Gevrey Asymptotics for Logarithmic-Type Solutions to Singularly Perturbed Problems with Nonlocal Nonlinearities

• Published in: Abstract and applied analysis Vol. 2023; pp. 1 - 42
• Main Author: Malek, Stéphane
• Format: Journal Article
• Language: English
• Published: New York Hindawi 2023; John Wiley & Sons, Inc; Hindawi Limited
• Subjects: Asymptotic series; Differential equations, Partial; Functions (mathematics); Logarithms; Mathematical research; Nonlinear differential equations; Nonlinear theories; Nonlinearity; Numbers; Operators (mathematics); Ordinary differential equations; Parameters; Partial differential equations; Polynomials; France
• ISSN: 1085-3375; 1687-0409
• DOI: 10.1155/2023/3025513

We investigate a family of nonlinear partial differential equations which are singularly perturbed in a complex parameter ϵ and singular in a complex time variable t at the origin.
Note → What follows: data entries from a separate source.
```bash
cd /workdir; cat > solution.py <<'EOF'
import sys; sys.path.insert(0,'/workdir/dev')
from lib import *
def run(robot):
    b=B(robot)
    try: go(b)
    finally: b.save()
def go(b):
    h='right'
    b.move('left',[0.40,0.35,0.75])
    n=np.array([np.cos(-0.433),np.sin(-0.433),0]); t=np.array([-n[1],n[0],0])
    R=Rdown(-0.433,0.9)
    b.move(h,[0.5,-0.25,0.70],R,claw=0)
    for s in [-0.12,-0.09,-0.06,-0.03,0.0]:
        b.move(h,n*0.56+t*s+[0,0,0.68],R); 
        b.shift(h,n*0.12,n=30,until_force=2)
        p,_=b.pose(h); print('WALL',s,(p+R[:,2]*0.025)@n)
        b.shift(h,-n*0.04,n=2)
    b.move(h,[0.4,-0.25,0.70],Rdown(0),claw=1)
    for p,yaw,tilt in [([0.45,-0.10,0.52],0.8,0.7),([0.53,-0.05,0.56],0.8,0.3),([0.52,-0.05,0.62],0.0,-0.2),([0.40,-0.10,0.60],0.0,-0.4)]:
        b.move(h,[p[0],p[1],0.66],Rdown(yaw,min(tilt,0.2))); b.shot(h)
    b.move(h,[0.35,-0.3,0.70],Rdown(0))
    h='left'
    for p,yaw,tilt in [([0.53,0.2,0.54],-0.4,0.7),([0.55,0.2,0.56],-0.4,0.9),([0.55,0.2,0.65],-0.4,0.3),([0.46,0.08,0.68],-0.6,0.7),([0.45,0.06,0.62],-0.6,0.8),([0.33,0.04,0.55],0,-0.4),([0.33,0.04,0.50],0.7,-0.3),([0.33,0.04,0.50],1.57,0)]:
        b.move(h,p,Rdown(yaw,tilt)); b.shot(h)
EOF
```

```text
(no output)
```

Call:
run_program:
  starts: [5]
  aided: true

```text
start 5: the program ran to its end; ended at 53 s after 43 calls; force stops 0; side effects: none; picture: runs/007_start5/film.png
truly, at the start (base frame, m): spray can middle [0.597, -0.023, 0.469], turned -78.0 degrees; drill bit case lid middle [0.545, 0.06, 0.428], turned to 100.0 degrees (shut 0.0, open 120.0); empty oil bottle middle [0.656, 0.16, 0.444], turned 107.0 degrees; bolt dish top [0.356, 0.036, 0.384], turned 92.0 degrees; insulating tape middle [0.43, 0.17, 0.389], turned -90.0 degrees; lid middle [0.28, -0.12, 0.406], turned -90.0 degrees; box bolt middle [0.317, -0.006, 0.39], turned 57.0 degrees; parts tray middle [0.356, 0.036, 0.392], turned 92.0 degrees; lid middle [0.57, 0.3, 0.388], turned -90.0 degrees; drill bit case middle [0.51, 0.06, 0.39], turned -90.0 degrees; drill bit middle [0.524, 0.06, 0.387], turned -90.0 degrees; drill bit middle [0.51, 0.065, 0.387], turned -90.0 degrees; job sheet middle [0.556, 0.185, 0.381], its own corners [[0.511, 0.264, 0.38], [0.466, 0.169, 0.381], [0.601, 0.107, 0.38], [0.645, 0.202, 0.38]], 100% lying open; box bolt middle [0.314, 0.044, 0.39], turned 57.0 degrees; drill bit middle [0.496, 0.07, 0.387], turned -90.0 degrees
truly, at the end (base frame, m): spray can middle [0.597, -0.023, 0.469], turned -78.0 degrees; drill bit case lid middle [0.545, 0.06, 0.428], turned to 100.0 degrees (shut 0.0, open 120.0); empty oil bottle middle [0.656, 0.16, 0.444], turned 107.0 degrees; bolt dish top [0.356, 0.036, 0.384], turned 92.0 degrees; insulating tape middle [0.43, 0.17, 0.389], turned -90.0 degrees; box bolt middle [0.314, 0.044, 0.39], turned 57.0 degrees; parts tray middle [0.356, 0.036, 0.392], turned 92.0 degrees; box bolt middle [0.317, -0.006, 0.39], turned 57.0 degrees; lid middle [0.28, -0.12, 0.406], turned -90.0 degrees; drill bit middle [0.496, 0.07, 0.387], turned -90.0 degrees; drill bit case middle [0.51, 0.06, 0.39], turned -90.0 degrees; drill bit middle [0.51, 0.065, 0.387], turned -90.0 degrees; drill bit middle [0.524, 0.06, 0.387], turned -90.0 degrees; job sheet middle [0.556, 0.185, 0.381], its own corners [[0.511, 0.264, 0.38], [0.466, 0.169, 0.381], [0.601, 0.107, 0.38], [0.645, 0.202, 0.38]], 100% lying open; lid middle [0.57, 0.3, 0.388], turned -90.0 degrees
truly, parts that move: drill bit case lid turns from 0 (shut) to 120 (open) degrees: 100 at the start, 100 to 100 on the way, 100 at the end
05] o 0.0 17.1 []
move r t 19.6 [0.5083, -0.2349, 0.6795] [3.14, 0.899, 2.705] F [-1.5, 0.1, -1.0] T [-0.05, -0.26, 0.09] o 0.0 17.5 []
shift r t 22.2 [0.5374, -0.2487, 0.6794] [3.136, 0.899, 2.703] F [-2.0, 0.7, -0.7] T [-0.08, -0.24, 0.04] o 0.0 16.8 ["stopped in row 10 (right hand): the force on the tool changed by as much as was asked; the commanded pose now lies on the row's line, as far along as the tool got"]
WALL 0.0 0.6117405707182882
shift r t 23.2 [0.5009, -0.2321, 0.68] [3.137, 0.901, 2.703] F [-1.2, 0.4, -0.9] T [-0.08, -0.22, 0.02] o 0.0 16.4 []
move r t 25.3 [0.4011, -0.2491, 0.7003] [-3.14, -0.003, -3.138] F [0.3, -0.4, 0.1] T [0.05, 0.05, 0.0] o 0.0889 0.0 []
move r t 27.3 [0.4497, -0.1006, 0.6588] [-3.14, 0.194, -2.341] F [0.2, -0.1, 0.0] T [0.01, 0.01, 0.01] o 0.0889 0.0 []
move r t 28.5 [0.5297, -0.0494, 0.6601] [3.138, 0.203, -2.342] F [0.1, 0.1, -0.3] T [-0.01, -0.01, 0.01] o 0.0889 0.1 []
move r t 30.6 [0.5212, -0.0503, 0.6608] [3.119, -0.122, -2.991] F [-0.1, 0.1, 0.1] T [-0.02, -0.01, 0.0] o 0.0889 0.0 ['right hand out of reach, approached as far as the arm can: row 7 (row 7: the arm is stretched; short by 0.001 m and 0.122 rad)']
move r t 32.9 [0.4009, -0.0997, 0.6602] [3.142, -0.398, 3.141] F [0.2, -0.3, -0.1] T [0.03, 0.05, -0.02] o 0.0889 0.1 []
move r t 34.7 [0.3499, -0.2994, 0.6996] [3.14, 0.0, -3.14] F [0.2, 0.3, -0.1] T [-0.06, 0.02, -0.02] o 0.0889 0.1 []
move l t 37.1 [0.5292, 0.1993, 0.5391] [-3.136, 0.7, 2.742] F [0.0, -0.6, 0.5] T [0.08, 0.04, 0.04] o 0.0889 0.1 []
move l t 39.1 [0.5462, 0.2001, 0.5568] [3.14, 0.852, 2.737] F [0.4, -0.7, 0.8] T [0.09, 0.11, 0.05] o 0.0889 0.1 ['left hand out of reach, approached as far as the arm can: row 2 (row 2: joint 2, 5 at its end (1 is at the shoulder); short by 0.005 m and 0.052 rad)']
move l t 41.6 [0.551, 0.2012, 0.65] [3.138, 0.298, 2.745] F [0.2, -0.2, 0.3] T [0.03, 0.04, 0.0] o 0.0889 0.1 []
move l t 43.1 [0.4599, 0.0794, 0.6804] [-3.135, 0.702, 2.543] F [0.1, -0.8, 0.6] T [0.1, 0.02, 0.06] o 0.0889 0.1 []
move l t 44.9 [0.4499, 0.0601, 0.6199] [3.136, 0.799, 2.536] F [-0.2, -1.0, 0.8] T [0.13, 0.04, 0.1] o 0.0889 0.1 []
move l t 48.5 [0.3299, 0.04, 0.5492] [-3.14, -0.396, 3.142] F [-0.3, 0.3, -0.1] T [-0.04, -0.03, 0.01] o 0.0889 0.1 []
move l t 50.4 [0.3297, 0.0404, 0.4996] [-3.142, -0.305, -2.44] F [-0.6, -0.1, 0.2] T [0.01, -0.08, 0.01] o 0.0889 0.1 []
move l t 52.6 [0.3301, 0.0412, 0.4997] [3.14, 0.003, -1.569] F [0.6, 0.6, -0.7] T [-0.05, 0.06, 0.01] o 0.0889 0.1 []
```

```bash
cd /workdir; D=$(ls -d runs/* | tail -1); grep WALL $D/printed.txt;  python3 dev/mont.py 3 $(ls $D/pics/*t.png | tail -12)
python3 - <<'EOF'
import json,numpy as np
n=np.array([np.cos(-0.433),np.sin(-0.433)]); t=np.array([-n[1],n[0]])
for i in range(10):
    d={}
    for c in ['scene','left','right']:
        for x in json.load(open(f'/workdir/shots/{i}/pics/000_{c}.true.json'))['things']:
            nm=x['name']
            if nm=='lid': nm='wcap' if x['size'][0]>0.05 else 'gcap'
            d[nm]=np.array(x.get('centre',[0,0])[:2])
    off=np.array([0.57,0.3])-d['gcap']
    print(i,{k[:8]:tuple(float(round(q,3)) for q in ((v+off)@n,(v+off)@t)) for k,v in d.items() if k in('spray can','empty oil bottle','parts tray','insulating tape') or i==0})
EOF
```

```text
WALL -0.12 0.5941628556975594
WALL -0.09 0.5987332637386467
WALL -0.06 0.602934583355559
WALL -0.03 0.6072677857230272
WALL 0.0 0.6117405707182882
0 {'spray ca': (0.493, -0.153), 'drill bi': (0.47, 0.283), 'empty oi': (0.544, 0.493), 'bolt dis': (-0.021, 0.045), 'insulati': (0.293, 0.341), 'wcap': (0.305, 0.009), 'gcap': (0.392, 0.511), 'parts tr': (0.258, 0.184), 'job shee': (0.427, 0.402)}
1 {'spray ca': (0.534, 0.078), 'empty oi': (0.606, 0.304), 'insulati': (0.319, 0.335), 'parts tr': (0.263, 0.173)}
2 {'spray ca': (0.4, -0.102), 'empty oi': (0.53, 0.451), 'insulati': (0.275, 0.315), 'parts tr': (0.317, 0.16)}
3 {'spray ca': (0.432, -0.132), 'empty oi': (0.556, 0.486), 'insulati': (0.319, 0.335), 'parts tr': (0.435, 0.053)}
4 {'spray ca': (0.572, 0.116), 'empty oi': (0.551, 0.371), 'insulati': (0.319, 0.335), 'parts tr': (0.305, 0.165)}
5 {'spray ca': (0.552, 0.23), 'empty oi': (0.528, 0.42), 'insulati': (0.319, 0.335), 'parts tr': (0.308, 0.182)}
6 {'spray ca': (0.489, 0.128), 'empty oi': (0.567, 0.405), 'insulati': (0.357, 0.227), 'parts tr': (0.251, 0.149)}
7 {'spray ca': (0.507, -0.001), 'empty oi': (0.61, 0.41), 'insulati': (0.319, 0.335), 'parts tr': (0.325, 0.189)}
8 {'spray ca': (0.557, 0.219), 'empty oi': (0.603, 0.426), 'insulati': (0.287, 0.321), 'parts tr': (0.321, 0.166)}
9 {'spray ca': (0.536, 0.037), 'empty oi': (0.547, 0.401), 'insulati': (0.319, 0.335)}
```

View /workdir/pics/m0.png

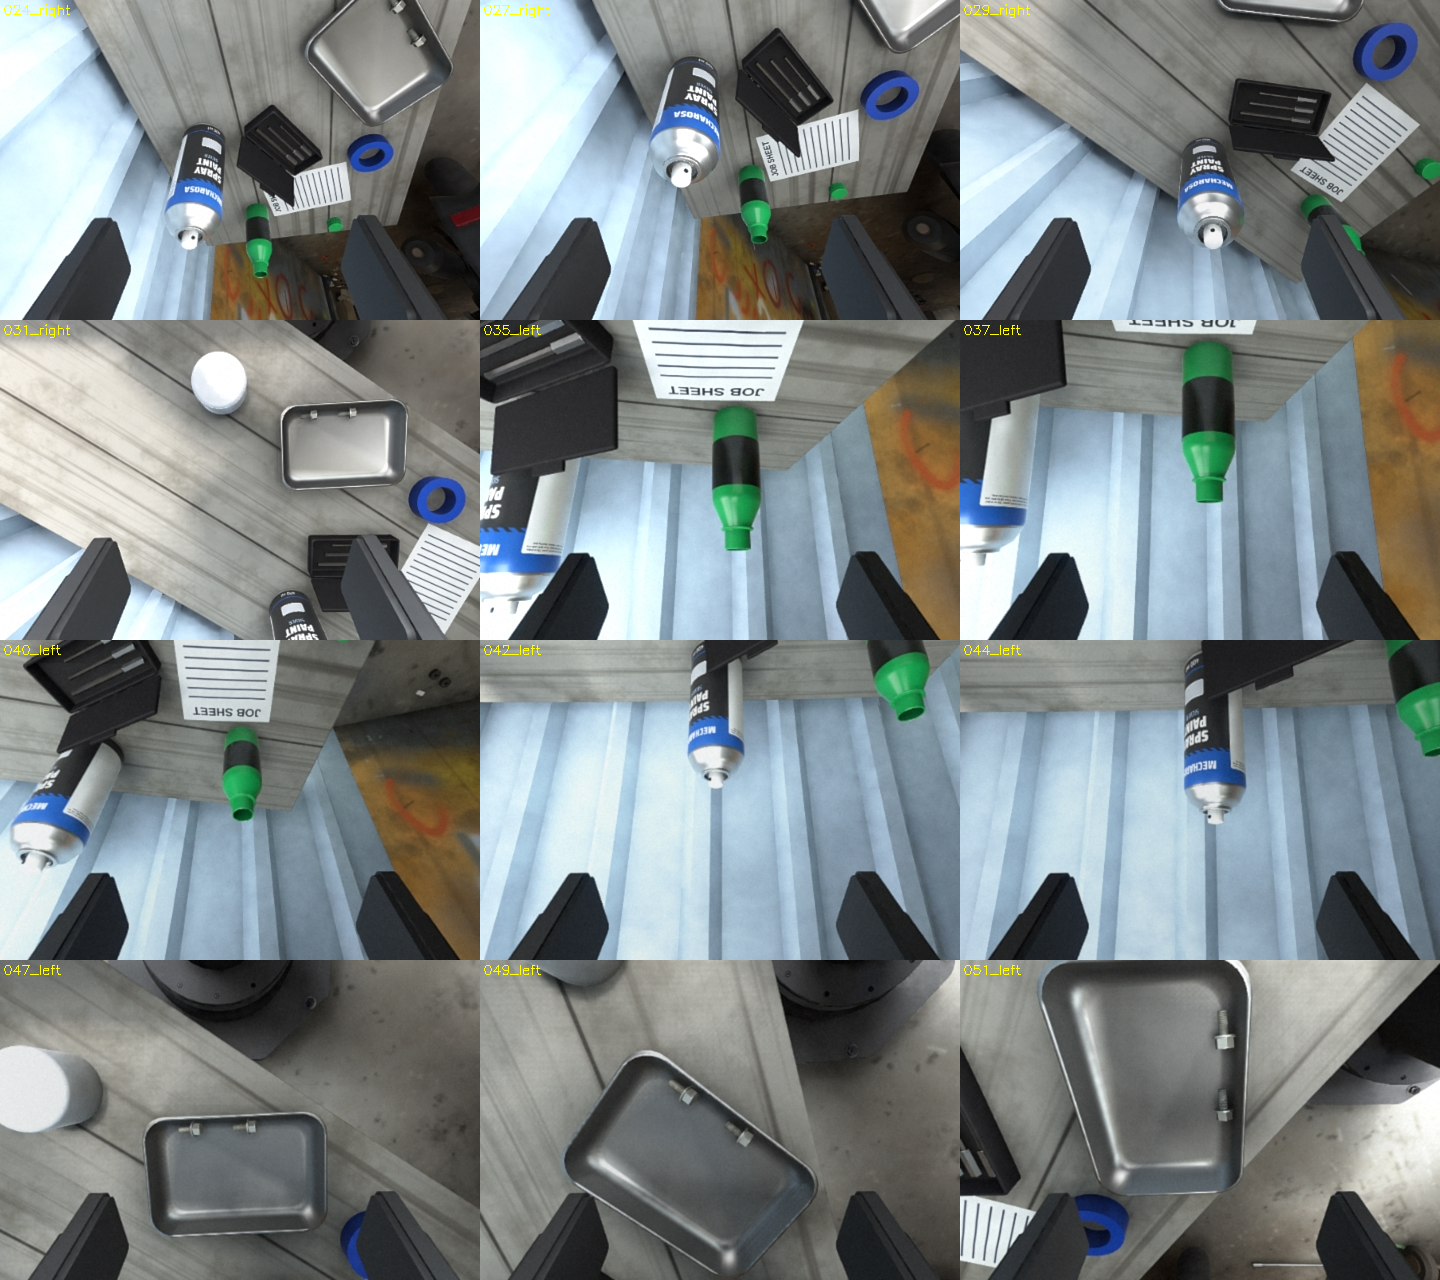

These equations combine differential operators of Fuchsian type in time t and space derivatives on horizontal strips in the complex plane with a nonlocal operator acting on the parameter ϵ known as the formal monodromy around 0. Their coefficients and forcing terms comprise polynomial and logarithmic-type functions in time and are bounded holomorphic in space. A set of logarithmic-type solutions are shaped by means of Laplace transforms relatively to t and ϵ and Fourier integrals in space. Furthermore, a formal logarithmic-type solution is modeled which represents the common asymptotic expansion of the Gevrey type of the genuine solutions with respect to ϵ on bounded sectors at the origin.